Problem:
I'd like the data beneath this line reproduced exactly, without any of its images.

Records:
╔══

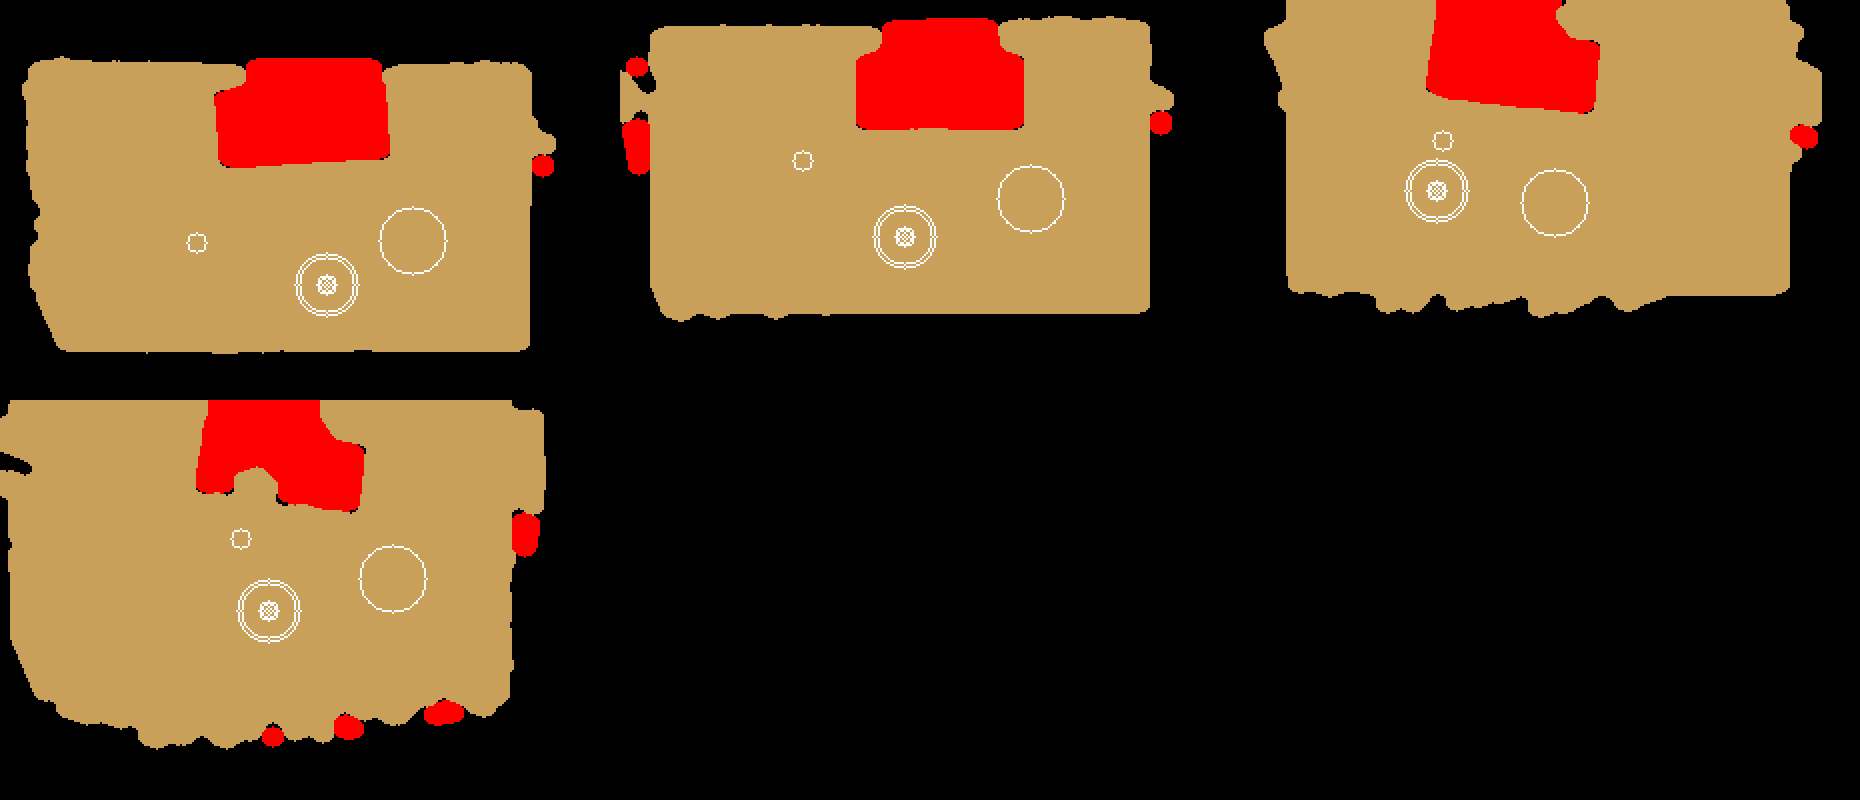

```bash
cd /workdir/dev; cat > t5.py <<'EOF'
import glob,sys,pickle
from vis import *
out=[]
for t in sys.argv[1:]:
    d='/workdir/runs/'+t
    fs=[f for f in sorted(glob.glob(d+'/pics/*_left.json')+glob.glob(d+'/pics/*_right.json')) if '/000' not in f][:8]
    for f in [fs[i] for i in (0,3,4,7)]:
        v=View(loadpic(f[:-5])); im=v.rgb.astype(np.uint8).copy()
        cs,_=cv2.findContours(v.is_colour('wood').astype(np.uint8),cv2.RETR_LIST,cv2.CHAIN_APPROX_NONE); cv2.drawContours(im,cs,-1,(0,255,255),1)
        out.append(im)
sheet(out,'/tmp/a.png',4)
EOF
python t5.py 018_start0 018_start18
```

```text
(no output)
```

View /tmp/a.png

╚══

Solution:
```bash
cd /workdir/dev; cat > t5.py <<'EOF'
import glob,sys,pickle
from vis import *
out=[]
for t in sys.argv[1:]:
    d='/workdir/runs/'+t
    fs=[f for f in sorted(glob.glob(d+'/pics/*_left.json')+glob.glob(d+'/pics/*_right.json')) if '/000' not in f][:8]
    for f in [fs[i] for i in (0,3,4,7)]:
        v=View(loadpic(f[:-5])); im=v.rgb.astype(np.uint8).copy()
        cs,_=cv2.findContours(v.is_colour('wood').astype(np.uint8),cv2.RETR_LIST,cv2.CHAIN_APPROX_NONE); cv2.drawContours(im,cs,-1,(0,255,255),1)
        out.append(im)
sheet(out,'/tmp/a.png',4)
EOF
python t5.py 018_start0 018_start18
```

```text
(no output)
```

View /tmp/a.png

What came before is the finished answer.